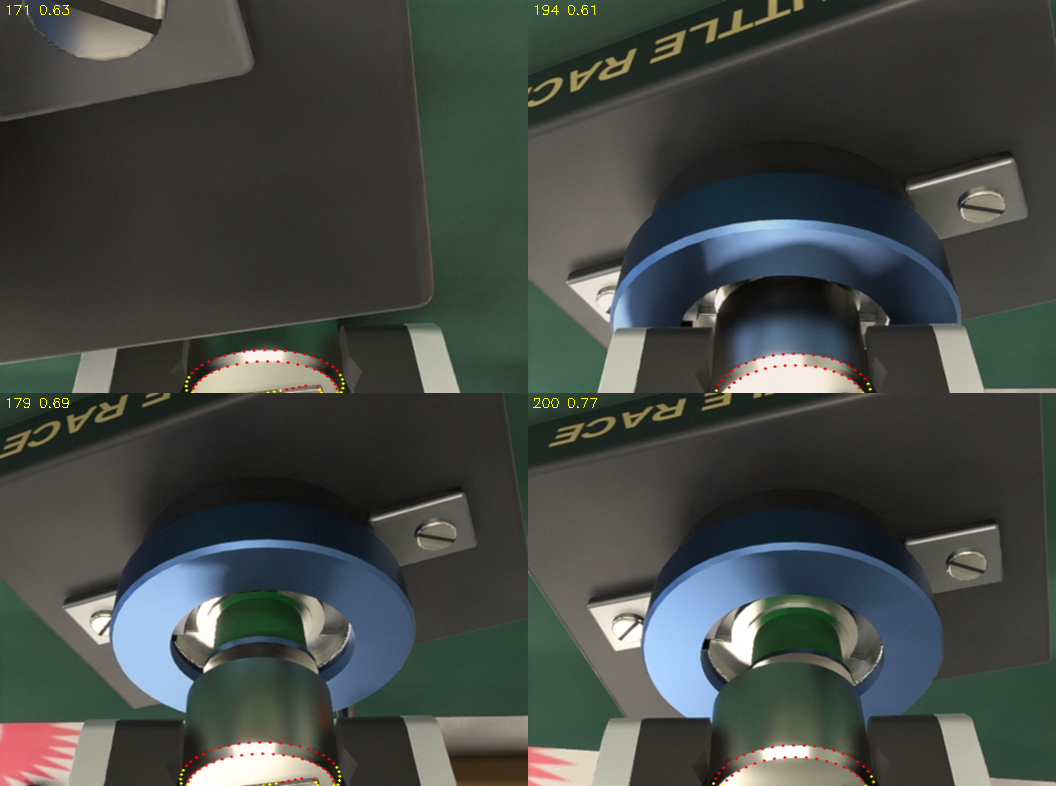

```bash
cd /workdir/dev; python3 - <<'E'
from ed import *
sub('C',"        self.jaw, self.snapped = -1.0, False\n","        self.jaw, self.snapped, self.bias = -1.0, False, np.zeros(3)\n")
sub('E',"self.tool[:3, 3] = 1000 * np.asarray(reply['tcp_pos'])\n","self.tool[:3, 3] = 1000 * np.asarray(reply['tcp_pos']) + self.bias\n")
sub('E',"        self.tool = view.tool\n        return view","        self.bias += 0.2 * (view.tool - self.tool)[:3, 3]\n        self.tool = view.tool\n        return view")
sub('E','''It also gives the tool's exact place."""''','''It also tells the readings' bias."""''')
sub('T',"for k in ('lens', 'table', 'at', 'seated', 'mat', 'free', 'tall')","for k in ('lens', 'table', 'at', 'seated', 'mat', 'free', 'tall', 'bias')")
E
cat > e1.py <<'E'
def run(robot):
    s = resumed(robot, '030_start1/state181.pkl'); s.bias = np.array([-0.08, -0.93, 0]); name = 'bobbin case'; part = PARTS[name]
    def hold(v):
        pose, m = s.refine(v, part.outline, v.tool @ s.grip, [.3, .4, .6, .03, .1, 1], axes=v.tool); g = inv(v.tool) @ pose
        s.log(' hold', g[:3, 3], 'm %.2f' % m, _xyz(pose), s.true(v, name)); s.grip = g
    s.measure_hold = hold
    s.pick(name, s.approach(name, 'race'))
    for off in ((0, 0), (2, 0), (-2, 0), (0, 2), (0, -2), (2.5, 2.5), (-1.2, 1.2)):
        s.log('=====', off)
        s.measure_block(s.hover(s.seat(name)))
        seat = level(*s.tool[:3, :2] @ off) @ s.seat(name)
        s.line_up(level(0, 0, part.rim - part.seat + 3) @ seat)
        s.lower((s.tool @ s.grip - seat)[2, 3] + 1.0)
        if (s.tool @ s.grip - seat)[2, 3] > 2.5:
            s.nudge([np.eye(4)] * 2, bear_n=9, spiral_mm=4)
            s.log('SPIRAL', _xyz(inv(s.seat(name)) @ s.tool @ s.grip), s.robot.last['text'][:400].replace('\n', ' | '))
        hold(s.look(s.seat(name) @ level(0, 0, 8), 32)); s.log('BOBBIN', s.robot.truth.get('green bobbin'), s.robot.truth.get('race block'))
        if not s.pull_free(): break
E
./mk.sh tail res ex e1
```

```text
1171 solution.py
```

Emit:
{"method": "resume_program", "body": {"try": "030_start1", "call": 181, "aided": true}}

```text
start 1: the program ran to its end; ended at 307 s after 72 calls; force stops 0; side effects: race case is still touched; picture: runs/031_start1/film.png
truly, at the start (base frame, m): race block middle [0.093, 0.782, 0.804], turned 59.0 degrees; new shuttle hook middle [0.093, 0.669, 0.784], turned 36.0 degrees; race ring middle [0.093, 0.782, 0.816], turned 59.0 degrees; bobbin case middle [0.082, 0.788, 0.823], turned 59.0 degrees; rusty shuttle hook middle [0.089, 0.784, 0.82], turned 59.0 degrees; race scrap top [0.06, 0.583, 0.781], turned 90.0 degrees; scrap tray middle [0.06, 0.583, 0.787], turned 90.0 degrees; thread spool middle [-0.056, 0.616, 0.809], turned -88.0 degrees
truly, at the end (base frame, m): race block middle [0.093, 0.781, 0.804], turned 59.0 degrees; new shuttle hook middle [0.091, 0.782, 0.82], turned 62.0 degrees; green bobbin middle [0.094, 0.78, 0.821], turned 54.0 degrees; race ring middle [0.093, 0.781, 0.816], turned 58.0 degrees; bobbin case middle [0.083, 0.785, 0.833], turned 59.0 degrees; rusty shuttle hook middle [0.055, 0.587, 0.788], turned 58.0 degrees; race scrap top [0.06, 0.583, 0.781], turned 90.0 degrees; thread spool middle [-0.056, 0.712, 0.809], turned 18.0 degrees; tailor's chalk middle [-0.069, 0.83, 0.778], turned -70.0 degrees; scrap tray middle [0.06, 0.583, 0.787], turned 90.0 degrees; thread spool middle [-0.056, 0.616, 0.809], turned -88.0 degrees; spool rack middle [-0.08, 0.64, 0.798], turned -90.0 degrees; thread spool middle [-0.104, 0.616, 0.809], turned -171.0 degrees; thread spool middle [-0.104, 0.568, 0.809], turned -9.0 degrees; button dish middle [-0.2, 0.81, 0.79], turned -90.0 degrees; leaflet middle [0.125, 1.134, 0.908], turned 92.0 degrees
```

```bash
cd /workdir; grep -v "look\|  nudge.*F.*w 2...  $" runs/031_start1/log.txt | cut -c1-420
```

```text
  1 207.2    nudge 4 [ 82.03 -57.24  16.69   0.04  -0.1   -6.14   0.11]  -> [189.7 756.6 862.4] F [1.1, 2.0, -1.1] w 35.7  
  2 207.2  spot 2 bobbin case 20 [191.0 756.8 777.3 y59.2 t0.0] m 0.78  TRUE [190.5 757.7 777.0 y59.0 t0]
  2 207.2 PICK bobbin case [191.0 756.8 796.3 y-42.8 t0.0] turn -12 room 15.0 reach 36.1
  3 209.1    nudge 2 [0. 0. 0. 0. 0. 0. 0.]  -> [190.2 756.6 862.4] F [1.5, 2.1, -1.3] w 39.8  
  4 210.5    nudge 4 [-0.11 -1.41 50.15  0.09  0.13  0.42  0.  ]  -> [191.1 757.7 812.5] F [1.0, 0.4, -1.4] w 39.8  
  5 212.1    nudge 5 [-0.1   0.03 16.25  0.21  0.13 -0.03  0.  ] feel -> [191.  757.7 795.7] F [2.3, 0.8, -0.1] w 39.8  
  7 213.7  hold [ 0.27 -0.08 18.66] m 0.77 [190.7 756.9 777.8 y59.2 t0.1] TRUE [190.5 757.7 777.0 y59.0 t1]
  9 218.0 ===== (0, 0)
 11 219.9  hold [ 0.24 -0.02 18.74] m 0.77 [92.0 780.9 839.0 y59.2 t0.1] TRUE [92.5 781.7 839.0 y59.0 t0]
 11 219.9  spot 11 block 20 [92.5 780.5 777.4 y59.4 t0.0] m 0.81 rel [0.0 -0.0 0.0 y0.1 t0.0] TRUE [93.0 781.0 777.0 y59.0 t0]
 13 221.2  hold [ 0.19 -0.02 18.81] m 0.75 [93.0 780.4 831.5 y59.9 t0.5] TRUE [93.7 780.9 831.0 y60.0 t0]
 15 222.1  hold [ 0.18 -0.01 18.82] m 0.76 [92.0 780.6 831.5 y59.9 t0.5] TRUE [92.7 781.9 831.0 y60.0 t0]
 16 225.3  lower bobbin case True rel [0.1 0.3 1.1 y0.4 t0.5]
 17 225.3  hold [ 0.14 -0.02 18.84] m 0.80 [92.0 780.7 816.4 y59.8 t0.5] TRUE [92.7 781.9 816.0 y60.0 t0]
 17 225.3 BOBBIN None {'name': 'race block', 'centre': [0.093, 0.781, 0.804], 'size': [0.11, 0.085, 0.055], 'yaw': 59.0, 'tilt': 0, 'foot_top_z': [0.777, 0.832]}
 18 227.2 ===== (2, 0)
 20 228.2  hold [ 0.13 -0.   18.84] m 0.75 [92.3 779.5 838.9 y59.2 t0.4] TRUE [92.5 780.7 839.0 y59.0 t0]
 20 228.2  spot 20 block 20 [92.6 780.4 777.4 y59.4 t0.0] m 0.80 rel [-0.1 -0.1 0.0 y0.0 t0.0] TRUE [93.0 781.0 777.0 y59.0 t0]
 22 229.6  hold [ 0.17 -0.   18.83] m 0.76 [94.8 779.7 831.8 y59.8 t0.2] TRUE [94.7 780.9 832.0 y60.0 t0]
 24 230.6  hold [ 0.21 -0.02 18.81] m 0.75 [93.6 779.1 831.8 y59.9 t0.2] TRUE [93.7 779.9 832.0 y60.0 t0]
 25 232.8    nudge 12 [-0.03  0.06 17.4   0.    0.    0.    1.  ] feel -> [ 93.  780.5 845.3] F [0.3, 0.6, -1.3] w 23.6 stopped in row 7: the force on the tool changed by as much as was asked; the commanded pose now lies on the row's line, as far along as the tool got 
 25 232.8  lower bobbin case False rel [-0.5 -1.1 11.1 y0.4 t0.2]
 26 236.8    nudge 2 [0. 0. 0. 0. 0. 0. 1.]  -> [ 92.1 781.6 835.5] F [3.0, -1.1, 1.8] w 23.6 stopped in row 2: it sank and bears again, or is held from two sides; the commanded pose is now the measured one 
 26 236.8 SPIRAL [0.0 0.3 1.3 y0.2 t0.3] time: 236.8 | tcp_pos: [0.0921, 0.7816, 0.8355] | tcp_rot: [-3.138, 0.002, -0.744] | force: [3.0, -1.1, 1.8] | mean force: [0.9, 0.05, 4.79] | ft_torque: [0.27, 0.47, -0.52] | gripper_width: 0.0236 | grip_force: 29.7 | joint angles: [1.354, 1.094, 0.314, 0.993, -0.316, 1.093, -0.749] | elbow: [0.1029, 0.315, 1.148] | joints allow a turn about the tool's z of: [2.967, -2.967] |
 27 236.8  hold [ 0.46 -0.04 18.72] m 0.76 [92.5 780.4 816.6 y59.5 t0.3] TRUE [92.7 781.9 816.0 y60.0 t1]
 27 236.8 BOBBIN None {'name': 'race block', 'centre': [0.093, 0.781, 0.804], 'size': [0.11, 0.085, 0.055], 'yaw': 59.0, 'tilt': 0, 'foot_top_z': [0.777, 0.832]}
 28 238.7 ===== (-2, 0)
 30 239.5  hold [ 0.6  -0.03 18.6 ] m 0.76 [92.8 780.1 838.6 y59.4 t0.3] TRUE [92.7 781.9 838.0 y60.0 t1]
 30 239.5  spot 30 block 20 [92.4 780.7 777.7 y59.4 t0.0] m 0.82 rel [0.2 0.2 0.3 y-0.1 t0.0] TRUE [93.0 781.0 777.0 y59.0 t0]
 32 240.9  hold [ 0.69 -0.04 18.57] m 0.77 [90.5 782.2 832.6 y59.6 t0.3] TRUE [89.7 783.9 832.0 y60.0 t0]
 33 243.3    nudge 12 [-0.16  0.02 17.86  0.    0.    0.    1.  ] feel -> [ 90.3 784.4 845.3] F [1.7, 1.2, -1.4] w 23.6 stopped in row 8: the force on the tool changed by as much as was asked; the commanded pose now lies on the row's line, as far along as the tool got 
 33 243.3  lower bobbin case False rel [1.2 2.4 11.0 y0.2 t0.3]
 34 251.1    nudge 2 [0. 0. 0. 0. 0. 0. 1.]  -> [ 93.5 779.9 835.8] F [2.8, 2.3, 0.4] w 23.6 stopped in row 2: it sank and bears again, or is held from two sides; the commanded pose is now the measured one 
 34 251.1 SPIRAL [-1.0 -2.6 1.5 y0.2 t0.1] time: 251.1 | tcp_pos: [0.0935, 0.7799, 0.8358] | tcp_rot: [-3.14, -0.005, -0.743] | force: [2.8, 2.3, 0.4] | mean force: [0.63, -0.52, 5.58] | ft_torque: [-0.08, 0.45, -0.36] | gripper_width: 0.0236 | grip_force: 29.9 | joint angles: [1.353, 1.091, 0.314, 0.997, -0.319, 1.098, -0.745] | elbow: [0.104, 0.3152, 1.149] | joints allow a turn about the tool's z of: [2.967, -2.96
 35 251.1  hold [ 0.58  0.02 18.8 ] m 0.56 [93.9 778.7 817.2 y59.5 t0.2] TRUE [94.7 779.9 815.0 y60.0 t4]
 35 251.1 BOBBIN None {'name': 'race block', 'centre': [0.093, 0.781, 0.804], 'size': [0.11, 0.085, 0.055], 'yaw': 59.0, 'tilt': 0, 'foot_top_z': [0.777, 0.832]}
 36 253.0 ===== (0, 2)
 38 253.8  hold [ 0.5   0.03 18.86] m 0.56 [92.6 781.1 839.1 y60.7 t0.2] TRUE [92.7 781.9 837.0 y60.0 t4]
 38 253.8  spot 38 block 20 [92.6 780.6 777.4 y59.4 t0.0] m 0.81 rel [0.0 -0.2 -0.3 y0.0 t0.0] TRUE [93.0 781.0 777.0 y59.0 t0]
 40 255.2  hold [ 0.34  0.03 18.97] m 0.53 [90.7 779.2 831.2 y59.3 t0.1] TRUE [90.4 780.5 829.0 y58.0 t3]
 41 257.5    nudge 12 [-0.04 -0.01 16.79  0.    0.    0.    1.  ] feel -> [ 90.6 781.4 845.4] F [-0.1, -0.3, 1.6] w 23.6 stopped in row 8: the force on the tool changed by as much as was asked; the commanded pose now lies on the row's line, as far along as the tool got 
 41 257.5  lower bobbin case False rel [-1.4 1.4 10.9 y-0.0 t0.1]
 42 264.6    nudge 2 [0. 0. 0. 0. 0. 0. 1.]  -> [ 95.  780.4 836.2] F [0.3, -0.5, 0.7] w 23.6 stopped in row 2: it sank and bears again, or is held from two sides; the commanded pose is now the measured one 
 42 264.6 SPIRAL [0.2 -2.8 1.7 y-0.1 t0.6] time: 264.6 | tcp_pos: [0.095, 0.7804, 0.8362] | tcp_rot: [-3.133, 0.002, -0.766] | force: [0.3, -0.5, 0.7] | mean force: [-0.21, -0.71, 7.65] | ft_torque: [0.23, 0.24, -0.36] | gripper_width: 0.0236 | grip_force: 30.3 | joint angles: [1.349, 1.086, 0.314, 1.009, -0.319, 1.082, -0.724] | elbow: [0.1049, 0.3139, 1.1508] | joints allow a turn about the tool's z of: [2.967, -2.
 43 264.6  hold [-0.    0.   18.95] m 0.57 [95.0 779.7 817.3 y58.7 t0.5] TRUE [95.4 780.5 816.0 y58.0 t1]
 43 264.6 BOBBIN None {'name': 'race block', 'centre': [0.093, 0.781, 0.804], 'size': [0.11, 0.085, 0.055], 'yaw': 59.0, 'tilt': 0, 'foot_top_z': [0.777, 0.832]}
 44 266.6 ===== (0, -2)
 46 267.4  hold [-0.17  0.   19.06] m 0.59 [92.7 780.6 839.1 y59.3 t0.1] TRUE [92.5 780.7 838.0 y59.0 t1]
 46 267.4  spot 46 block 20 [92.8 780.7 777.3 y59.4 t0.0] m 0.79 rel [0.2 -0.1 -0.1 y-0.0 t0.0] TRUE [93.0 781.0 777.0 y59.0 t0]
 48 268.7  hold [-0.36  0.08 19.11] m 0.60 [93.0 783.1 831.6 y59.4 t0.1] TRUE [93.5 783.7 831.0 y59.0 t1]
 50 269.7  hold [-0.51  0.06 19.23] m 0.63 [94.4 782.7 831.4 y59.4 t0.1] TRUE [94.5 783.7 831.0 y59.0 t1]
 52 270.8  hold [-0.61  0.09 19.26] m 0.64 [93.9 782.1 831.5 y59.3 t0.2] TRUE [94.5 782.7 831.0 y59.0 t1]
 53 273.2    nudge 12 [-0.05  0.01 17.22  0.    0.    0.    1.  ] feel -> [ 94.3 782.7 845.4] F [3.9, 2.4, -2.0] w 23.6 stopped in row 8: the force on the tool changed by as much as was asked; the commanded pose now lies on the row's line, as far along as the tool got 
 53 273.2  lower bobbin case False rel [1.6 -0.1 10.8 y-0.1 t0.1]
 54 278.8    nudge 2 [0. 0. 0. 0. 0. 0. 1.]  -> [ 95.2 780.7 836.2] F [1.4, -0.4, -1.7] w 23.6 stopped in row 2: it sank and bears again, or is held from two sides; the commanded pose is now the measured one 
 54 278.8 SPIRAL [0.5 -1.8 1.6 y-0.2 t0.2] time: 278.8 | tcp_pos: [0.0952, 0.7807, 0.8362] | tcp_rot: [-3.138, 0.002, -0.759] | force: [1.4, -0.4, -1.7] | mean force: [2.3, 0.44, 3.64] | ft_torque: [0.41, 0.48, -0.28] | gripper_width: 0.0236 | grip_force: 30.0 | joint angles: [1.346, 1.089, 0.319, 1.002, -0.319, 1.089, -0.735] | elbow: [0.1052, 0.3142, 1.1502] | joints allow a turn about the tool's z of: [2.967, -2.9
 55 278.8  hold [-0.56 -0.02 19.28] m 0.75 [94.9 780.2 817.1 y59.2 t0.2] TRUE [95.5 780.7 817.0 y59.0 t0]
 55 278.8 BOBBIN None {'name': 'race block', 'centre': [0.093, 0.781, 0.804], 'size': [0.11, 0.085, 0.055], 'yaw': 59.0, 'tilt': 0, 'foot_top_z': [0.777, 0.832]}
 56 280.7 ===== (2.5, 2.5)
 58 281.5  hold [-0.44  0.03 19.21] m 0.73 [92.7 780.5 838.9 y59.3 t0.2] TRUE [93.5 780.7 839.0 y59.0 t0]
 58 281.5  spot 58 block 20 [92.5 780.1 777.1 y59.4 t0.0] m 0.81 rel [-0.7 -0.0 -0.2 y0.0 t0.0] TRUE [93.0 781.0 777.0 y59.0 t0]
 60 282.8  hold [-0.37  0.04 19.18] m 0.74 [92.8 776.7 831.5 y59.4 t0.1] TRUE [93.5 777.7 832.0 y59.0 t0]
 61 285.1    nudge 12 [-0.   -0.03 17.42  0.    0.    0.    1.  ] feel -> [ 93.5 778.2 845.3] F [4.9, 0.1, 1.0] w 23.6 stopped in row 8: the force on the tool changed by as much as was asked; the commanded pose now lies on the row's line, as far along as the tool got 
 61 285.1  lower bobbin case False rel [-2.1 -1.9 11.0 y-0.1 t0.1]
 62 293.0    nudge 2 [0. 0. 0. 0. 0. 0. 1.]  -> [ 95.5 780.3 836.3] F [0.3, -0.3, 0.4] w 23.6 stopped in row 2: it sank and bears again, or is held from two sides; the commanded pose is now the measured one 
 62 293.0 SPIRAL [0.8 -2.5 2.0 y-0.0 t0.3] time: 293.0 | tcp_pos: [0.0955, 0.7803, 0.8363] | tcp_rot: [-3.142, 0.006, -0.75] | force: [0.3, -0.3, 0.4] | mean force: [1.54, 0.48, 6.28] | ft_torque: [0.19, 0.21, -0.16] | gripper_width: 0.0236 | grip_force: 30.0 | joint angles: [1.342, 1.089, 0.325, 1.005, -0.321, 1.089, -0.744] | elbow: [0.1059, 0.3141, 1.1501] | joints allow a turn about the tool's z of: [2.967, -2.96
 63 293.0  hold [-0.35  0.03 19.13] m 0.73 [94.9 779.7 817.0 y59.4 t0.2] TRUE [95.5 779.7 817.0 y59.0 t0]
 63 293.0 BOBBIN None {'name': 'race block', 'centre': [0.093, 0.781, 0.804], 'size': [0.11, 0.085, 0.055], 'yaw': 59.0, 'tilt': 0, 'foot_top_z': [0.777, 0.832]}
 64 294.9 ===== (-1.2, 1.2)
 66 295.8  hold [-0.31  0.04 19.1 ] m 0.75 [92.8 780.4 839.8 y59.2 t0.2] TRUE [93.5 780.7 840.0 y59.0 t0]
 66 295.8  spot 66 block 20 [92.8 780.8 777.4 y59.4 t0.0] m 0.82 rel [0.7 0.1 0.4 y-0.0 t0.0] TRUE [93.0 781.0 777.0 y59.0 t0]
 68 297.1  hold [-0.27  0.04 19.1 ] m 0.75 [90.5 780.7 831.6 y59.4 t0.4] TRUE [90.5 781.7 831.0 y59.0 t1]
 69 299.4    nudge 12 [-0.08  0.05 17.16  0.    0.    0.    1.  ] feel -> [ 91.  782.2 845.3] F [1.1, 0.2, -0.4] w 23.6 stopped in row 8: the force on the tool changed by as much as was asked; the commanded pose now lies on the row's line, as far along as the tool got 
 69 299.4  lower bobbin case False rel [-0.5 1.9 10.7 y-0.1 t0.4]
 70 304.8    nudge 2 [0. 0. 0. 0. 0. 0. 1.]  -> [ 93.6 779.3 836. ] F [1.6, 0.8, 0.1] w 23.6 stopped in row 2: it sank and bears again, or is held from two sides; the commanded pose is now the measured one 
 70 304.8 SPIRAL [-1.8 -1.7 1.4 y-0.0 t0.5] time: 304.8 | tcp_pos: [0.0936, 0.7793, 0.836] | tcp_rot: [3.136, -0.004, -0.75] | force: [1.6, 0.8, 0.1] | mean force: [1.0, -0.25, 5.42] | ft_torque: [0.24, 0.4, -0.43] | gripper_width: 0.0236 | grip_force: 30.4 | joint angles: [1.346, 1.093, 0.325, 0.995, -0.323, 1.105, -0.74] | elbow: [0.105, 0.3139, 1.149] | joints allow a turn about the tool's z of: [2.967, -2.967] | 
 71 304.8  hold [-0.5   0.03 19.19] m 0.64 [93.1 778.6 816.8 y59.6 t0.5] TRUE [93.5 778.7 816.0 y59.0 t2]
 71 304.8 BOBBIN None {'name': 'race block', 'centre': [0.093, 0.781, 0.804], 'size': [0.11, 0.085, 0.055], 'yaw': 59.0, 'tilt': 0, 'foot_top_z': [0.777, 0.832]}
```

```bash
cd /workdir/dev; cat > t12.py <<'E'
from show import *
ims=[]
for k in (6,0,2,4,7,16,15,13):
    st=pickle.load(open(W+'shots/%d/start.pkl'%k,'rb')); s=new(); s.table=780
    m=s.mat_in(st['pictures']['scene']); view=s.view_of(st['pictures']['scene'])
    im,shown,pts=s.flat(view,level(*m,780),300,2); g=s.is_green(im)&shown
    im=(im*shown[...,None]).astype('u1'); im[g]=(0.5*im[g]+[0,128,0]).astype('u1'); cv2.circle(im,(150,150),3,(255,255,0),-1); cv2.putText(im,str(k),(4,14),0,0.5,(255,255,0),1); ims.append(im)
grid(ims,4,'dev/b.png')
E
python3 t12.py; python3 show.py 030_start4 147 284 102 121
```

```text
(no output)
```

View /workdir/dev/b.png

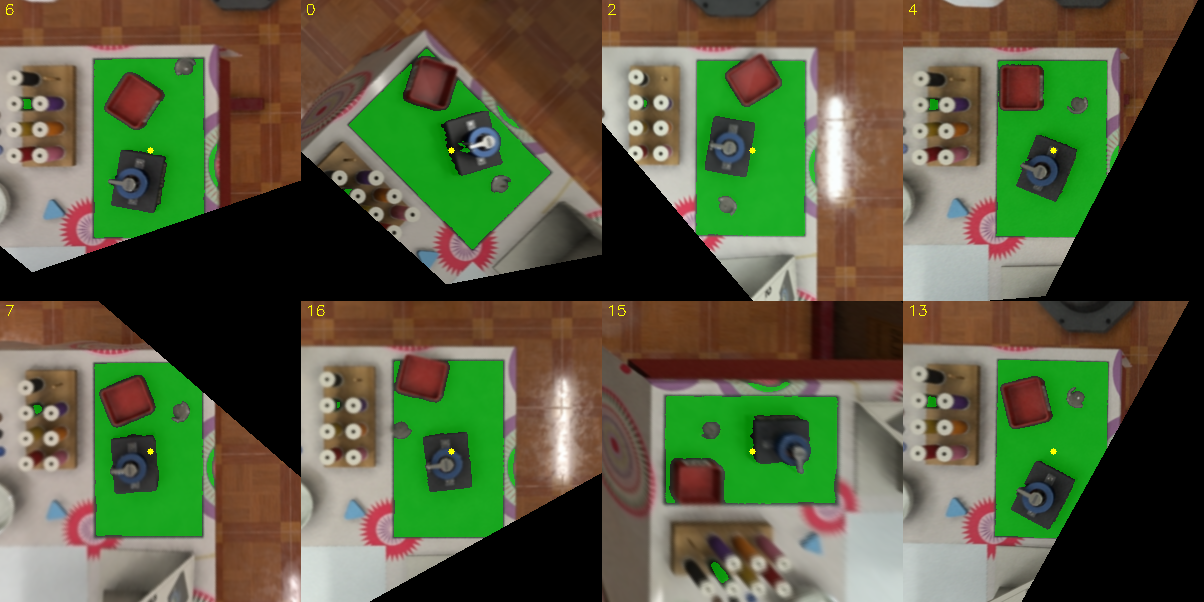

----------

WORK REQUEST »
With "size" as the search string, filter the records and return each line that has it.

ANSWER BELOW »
 17 225.3 BOBBIN None {'name': 'race block', 'centre': [0.093, 0.781, 0.804], 'size': [0.11, 0.085, 0.055], 'yaw': 59.0, 'tilt': 0, 'foot_top_z': [0.777, 0.832]}
 27 236.8 BOBBIN None {'name': 'race block', 'centre': [0.093, 0.781, 0.804], 'size': [0.11, 0.085, 0.055], 'yaw': 59.0, 'tilt': 0, 'foot_top_z': [0.777, 0.832]}
 35 251.1 BOBBIN None {'name': 'race block', 'centre': [0.093, 0.781, 0.804], 'size': [0.11, 0.085, 0.055], 'yaw': 59.0, 'tilt': 0, 'foot_top_z': [0.777, 0.832]}
 43 264.6 BOBBIN None {'name': 'race block', 'centre': [0.093, 0.781, 0.804], 'size': [0.11, 0.085, 0.055], 'yaw': 59.0, 'tilt': 0, 'foot_top_z': [0.777, 0.832]}
 55 278.8 BOBBIN None {'name': 'race block', 'centre': [0.093, 0.781, 0.804], 'size': [0.11, 0.085, 0.055], 'yaw': 59.0, 'tilt': 0, 'foot_top_z': [0.777, 0.832]}
 63 293.0 BOBBIN None {'name': 'race block', 'centre': [0.093, 0.781, 0.804], 'size': [0.11, 0.085, 0.055], 'yaw': 59.0, 'tilt': 0, 'foot_top_z': [0.777, 0.832]}
 71 304.8 BOBBIN None {'name': 'race block', 'centre': [0.093, 0.781, 0.804], 'size': [0.11, 0.085, 0.055], 'yaw': 59.0, 'tilt': 0, 'foot_top_z': [0.777, 0.832]}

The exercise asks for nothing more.